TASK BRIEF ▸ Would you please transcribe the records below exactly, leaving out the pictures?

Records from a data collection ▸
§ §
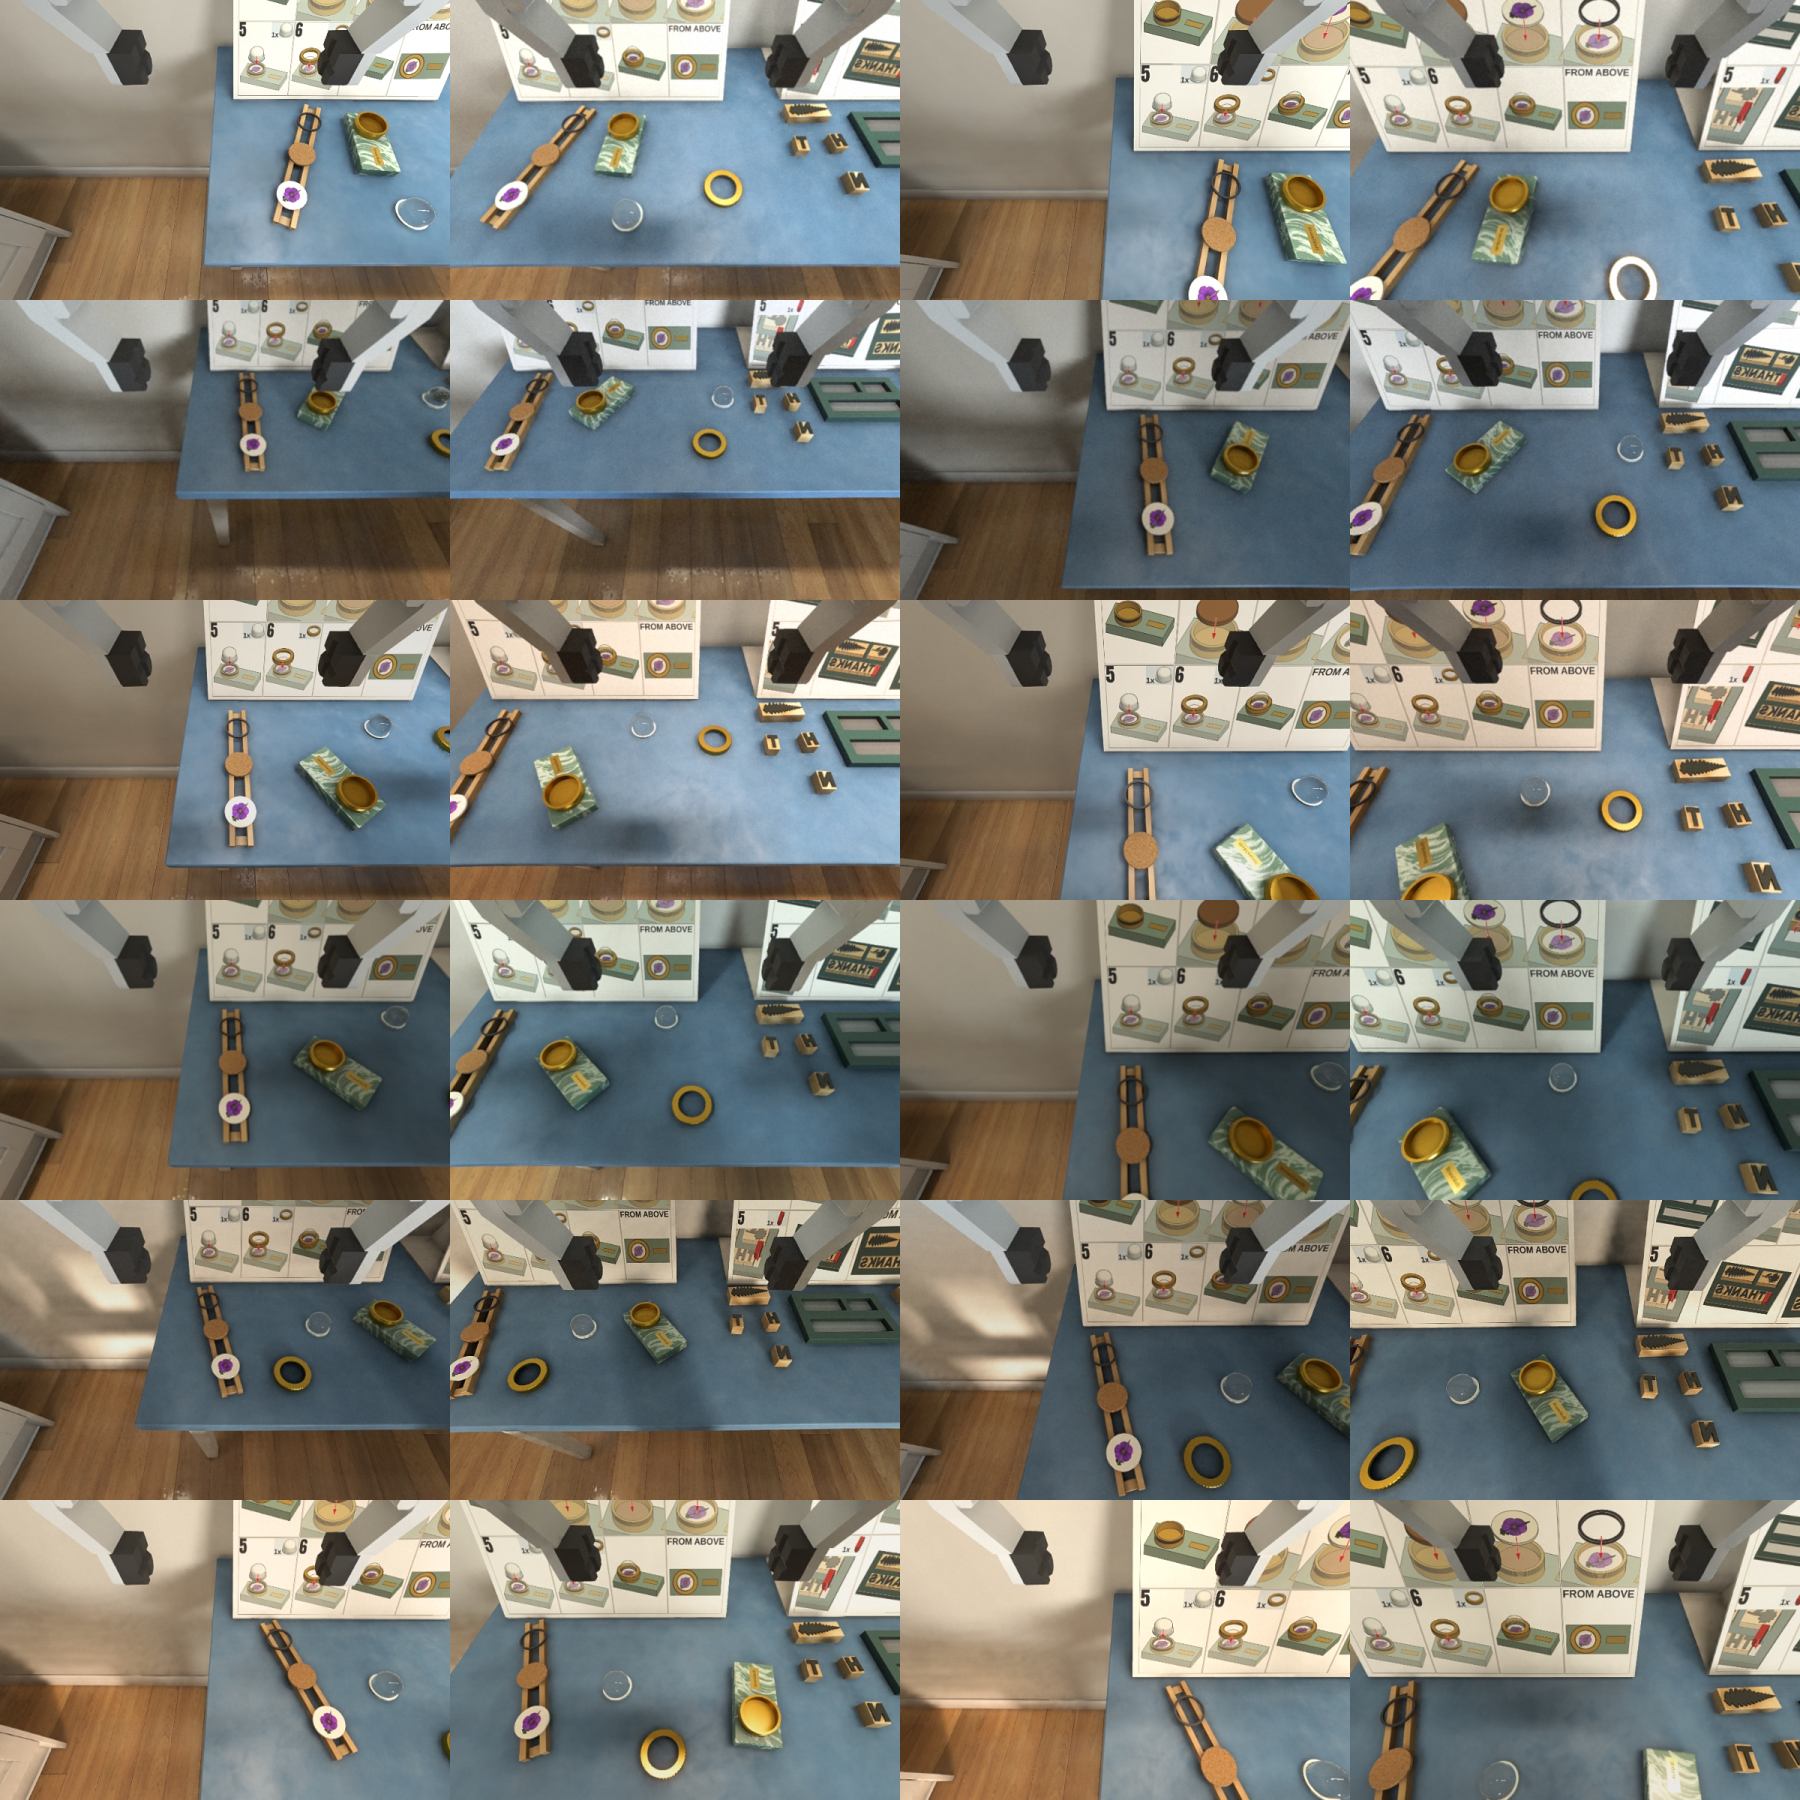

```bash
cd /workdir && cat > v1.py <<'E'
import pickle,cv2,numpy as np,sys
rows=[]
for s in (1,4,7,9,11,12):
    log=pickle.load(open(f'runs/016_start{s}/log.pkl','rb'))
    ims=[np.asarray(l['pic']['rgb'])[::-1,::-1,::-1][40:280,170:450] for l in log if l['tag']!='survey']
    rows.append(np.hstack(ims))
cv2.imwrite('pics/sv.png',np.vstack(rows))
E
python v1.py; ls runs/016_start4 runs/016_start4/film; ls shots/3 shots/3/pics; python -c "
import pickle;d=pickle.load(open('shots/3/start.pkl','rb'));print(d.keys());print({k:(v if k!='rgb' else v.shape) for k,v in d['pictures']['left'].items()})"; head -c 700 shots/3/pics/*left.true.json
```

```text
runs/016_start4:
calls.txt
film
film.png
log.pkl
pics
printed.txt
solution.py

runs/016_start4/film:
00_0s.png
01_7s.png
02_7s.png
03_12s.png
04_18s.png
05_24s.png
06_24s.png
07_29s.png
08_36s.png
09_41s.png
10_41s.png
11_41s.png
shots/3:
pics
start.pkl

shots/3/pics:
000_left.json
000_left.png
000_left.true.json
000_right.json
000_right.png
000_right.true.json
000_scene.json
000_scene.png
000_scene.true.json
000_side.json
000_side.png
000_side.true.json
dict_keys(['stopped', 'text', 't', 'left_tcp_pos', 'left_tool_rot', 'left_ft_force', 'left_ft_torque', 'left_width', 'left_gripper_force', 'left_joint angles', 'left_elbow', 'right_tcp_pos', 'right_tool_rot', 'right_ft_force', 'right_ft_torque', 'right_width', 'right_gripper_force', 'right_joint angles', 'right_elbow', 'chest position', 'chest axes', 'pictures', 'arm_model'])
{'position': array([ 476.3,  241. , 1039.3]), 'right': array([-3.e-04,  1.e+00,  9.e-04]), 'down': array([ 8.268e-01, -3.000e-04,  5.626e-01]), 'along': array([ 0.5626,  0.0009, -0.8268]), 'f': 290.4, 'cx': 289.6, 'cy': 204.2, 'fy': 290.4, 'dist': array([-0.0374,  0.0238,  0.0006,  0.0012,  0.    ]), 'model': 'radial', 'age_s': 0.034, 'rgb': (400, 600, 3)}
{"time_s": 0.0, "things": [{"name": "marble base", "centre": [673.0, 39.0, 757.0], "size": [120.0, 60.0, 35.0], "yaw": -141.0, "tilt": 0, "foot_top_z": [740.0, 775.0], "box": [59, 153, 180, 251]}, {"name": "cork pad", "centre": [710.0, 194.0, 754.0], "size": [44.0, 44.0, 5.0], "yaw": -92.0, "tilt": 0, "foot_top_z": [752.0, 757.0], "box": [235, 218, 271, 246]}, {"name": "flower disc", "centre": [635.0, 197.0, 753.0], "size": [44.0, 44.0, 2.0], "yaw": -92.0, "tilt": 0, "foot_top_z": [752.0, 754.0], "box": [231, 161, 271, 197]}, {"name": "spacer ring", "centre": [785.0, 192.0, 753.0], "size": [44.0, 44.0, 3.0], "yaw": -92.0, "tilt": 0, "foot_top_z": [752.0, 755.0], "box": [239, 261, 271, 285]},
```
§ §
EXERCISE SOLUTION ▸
```bash
cd /workdir && cat > v1.py <<'E'
import pickle,cv2,numpy as np,sys
rows=[]
for s in (1,4,7,9,11,12):
    log=pickle.load(open(f'runs/016_start{s}/log.pkl','rb'))
    ims=[np.asarray(l['pic']['rgb'])[::-1,::-1,::-1][40:280,170:450] for l in log if l['tag']!='survey']
    rows.append(np.hstack(ims))
cv2.imwrite('pics/sv.png',np.vstack(rows))
E
python v1.py; ls runs/016_start4 runs/016_start4/film; ls shots/3 shots/3/pics; python -c "
import pickle;d=pickle.load(open('shots/3/start.pkl','rb'));print(d.keys());print({k:(v if k!='rgb' else v.shape) for k,v in d['pictures']['left'].items()})"; head -c 700 shots/3/pics/*left.true.json
```

```text
runs/016_start4:
calls.txt
film
film.png
log.pkl
pics
printed.txt
solution.py

runs/016_start4/film:
00_0s.png
01_7s.png
02_7s.png
03_12s.png
04_18s.png
05_24s.png
06_24s.png
07_29s.png
08_36s.png
09_41s.png
10_41s.png
11_41s.png
shots/3:
pics
start.pkl

shots/3/pics:
000_left.json
000_left.png
000_left.true.json
000_right.json
000_right.png
000_right.true.json
000_scene.json
000_scene.png
000_scene.true.json
000_side.json
000_side.png
000_side.true.json
dict_keys(['stopped', 'text', 't', 'left_tcp_pos', 'left_tool_rot', 'left_ft_force', 'left_ft_torque', 'left_width', 'left_gripper_force', 'left_joint angles', 'left_elbow', 'right_tcp_pos', 'right_tool_rot', 'right_ft_force', 'right_ft_torque', 'right_width', 'right_gripper_force', 'right_joint angles', 'right_elbow', 'chest position', 'chest axes', 'pictures', 'arm_model'])
{'position': array([ 476.3,  241. , 1039.3]), 'right': array([-3.e-04,  1.e+00,  9.e-04]), 'down': array([ 8.268e-01, -3.000e-04,  5.626e-01]), 'along': array([ 0.5626,  0.0009, -0.8268]), 'f': 290.4, 'cx': 289.6, 'cy': 204.2, 'fy': 290.4, 'dist': array([-0.0374,  0.0238,  0.0006,  0.0012,  0.    ]), 'model': 'radial', 'age_s': 0.034, 'rgb': (400, 600, 3)}
{"time_s": 0.0, "things": [{"name": "marble base", "centre": [673.0, 39.0, 757.0], "size": [120.0, 60.0, 35.0], "yaw": -141.0, "tilt": 0, "foot_top_z": [740.0, 775.0], "box": [59, 153, 180, 251]}, {"name": "cork pad", "centre": [710.0, 194.0, 754.0], "size": [44.0, 44.0, 5.0], "yaw": -92.0, "tilt": 0, "foot_top_z": [752.0, 757.0], "box": [235, 218, 271, 246]}, {"name": "flower disc", "centre": [635.0, 197.0, 753.0], "size": [44.0, 44.0, 2.0], "yaw": -92.0, "tilt": 0, "foot_top_z": [752.0, 754.0], "box": [231, 161, 271, 197]}, {"name": "spacer ring", "centre": [785.0, 192.0, 753.0], "size": [44.0, 44.0, 3.0], "yaw": -92.0, "tilt": 0, "foot_top_z": [752.0, 755.0], "box": [239, 261, 271, 285]},
```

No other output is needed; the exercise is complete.